深層調査部の主任研究員・安藤。三十代後半。短髪。スーツではなく探索用のフィールドウェアを着ている。もう一人は記録担当の若い女性。名前は言われたが、忘れた。
C-087の管理室で顔合わせをした。安藤が装備を確認している。ヘルメット、耐熱グローブ、携帯型魔力測定器。管理局の支給品で、園田が見たら気になるだろうなと思った。

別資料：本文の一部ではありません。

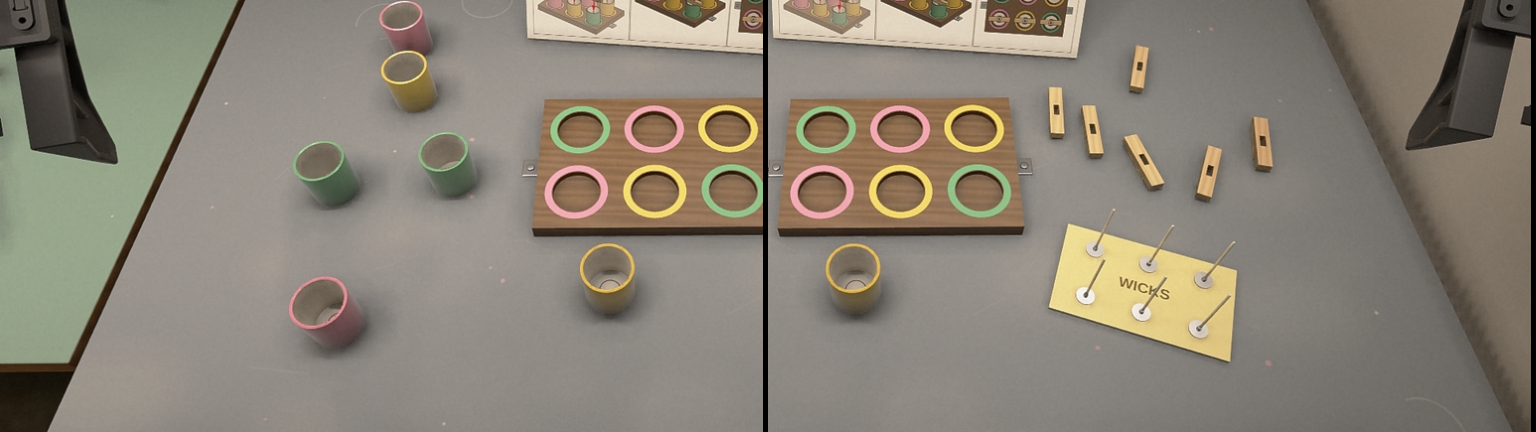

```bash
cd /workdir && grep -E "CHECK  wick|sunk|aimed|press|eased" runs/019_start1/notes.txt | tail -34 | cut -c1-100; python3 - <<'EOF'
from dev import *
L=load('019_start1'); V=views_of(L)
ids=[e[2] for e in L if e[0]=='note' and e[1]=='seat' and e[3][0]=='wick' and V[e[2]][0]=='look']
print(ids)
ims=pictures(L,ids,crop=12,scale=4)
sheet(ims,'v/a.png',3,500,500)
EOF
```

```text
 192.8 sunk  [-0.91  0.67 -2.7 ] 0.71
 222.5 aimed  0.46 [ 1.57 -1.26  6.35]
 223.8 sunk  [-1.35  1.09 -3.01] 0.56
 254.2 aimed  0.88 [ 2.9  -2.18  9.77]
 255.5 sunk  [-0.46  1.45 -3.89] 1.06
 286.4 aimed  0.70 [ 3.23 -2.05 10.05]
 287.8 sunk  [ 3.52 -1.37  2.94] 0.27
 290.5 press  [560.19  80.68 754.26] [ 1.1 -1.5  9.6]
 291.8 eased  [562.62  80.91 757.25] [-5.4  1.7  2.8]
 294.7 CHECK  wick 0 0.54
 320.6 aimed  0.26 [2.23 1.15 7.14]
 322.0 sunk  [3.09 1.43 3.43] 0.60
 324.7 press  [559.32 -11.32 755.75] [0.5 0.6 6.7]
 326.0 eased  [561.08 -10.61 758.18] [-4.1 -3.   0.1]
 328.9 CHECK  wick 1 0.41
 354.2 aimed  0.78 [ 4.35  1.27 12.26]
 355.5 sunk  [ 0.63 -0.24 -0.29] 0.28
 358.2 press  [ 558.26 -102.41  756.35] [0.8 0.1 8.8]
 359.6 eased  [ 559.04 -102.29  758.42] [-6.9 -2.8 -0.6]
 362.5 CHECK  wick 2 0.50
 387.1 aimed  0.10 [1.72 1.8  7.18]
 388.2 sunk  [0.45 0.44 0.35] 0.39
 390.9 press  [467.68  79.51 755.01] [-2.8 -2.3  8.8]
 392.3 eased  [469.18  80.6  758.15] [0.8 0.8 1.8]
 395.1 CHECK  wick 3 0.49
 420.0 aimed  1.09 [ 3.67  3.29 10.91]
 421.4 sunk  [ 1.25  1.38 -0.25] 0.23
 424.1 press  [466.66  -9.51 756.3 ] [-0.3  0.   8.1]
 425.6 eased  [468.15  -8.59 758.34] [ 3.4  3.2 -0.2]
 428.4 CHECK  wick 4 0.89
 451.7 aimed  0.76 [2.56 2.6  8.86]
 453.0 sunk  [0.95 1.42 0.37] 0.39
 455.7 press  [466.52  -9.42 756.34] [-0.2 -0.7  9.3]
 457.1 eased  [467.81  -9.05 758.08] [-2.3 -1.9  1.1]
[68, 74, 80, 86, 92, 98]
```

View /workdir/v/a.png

案の定、園田が安藤の測定器を見て「型番が古いですね」と言った。安藤が苦笑した。
「予算が通らなくてね。二世代前だ」
「うちの測定器を併用しますか。データの突き合わせにもなります」
「ありがたい」
園田が自分の測定器を貸した。安藤がそれを見て、目を丸くした。
「これ、市販品じゃないだろう」
「改造してあります。深層用のチューニングです」
「……すごいな」
園田が首を傾げた。褒められるのに慣れていない。
安藤が園田の測定器を手に取って、裏蓋を見た。
「接点の配線、全部手作業か」
「はい。市販の基板だとノイズが多くて、深層では使い物にならないんです」
「……うちの局員にも見習わせたい」
園田がまた首を傾げた。二回目。
*
五人でダンジョンに入った。俺が先頭。園田が二番目。真凛が三番目。安藤と記録担当が後方。

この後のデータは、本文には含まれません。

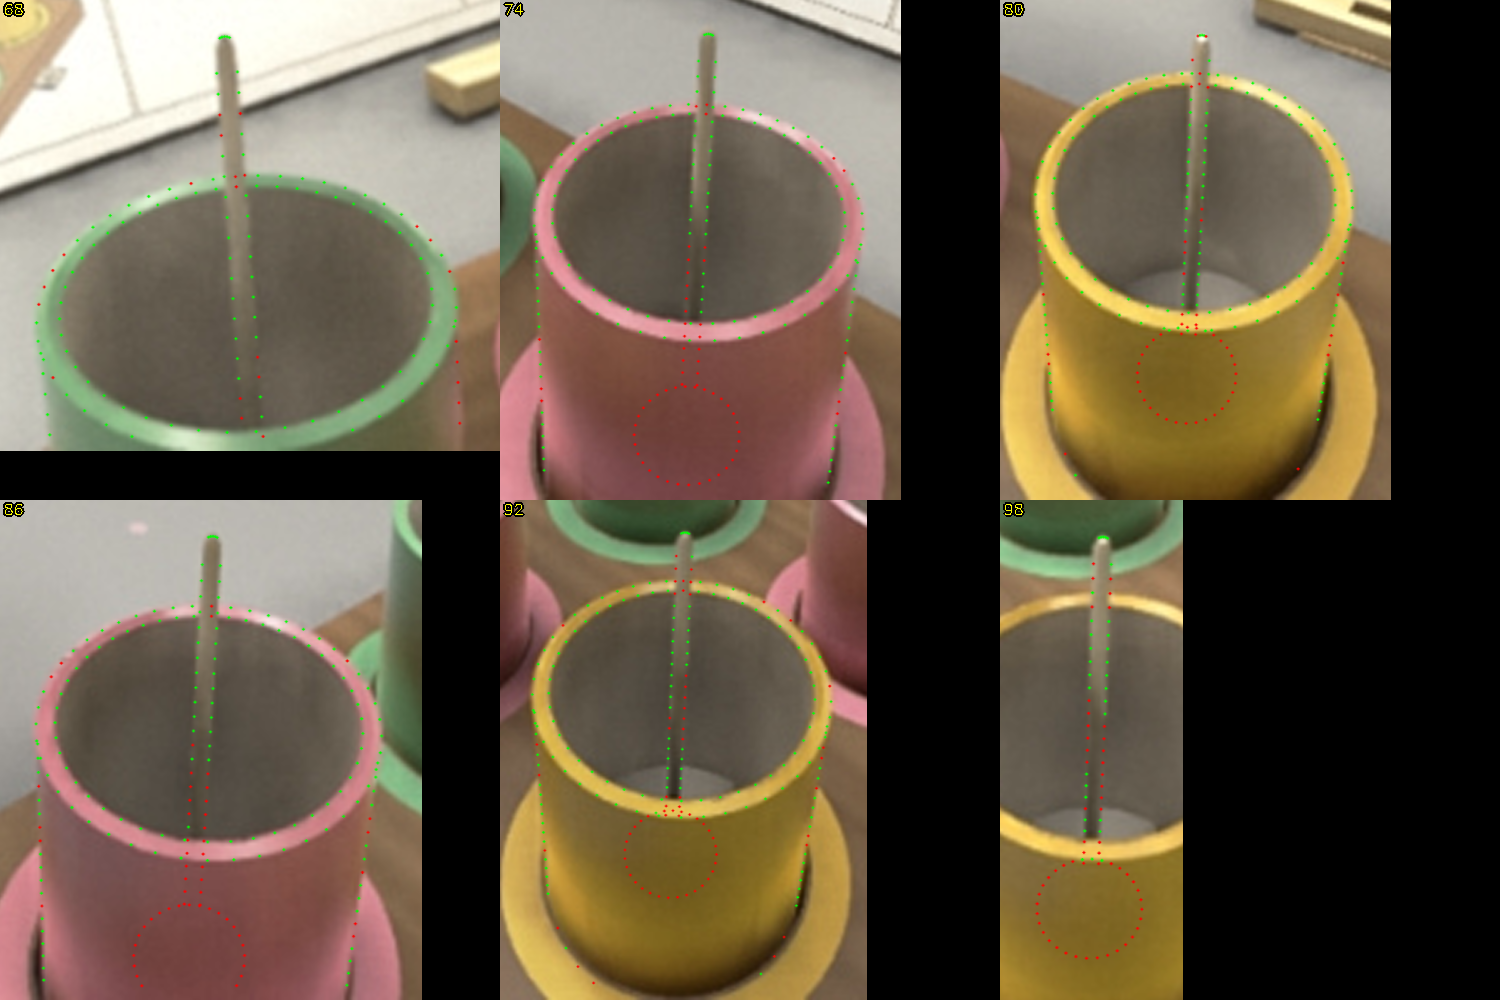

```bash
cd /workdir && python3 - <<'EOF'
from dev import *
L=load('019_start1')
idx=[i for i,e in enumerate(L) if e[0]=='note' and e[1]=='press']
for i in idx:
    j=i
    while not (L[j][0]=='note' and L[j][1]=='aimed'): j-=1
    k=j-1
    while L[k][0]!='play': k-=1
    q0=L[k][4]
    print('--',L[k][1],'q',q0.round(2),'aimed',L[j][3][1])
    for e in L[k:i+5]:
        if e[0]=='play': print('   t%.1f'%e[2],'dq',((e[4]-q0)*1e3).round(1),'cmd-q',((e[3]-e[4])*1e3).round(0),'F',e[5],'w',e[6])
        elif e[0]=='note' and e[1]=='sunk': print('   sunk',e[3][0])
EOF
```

五階層までは問題なかった。安藤が壁面や空気のデータを逐一記録している。記録担当の女性がカメラで撮影し続けている。
六階層。結晶の間。青白い光が全員の顔を照らした。
安藤が足を止めた。
「この結晶、文献で見たことはあるが、実物は初めてだ」
「六階層から結晶の質が変わります。触ると温かいです」
「触っていいのか」
「大丈夫です」
安藤が結晶に手を伸ばした。触れた瞬間、小さく息を吸った。
「温かい。生きているみたいだ」
「そうなんですよ」
園田が横から補足した。結晶の温度変化のデータ、発光パターンの周期性。園田が整理した資料を安藤に見せると、安藤の目が変わった。職業的な目。研究者の目。

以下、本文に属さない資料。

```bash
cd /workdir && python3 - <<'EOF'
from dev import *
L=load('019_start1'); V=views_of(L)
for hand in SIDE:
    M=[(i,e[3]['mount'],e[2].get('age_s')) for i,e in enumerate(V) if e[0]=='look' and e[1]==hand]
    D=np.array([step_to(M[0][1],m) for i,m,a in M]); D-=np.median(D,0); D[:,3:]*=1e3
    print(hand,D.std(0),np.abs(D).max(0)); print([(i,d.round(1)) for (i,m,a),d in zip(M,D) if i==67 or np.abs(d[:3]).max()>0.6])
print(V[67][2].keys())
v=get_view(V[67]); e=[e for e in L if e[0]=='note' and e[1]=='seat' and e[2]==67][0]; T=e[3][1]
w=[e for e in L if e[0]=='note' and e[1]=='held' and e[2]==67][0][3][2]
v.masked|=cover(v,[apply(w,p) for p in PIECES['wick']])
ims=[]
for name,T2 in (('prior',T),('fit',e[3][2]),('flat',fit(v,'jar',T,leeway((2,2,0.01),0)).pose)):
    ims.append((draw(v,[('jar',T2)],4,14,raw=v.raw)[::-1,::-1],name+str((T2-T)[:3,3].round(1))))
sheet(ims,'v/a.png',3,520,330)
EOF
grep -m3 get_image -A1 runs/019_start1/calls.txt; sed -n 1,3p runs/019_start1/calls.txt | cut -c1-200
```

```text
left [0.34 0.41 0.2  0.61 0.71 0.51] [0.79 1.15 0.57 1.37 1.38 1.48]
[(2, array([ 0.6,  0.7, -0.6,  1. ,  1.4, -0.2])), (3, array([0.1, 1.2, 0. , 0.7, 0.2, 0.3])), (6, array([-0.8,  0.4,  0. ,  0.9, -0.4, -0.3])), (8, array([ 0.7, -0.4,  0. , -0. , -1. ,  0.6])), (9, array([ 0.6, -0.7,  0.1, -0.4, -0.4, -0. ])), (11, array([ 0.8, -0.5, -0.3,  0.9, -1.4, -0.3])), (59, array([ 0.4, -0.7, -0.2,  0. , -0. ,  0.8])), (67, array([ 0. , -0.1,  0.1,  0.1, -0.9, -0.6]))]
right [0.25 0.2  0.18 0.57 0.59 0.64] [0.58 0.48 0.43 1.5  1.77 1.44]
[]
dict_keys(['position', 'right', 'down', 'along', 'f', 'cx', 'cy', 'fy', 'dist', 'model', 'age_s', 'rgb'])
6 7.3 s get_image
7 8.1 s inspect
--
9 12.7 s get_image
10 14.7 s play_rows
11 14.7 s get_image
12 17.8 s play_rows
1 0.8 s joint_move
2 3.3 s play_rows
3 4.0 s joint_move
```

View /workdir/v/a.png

九階層を通過した。竜がいた空間。黒い甲殻の破片がまだ床に散らばっている。安藤が破片を一つ拾い上げて、光に透かした。
「これが竜種の甲殻か」
「はい。篠塚さんがソロで倒した個体の残骸です」
安藤が俺を見た。何か言いかけて、やめた。甲殻の破片をビニール袋に入れて、ポケットにしまった。
十階層。十一階層。
安藤が十一階層の台座を見て、しばらく動かなかった。
「この紋様は——古代文明の遺構だ。間違いない」
「園田が同じ見解を出しています」
「崩落リスクのデータを見直す必要がある。これは崩落じゃない。活性化だ」
安藤が真凛を見た。
「久我さん、管理局への報告書は私から出します。崩落リスクの評価を修正する勧告を添えて。十一階層以深の探索再開を支持する見解で書きます」
真凛が頷いた。表情は変えなかった。だが、肩の力がわずかに抜けた。
「ありがとうございます」
「礼を言うのはこちらだ。こんな場所を見せてもらって——」
安藤の声が少しだけ柔らかくなった。研究者としての興奮が滲んでいる。
*
地上に出た。夕暮れ。空が赤と紫のグラデーション。
安藤が帰り際に言った。
「篠塚さん。管理局は敵じゃない。ただ、局内にも色々な考えの人間がいる。スフィアの影響力が入り込んでいる部分もある」
「分かっています」
「再開の勧告は通すつもりだ。ただ、黒沢常務が次の手を打つまでの時間は、そう長くない」
「了解です」
安藤と記録担当が車で去った。
三人が残った。C-087の入口前。路地裏の薄暗い中に立っている。
「飯、食うか」
「食いましょう」
吉田食堂。引き戸を開けた。出汁の匂い。今日はカレーだ。じいさんが作るカレーは、ルーが濃くて、じゃがいもが大きい。牛肉がごろっとしていて、噛むと旨味が溢れる。福神漬けが甘い。白飯にカレーをかけて、一口食べた。辛味が口に広がって、汗が出る。
園田がカレーの上に福神漬けを山盛りにしていた。
「園田、それじゃ福神漬けが主食みたいじゃないか」
「甘いのが好きなんです」
真凛が園田の皿を見て、一瞬だけ眉を寄せた。何か言いかけて、やめた。
管理局の中に味方ができた。安藤の勧告が通れば、超深層の探索が再開できる。
ただ、安藤の最後の言葉が引っかかっている。
黒沢常務の次の手。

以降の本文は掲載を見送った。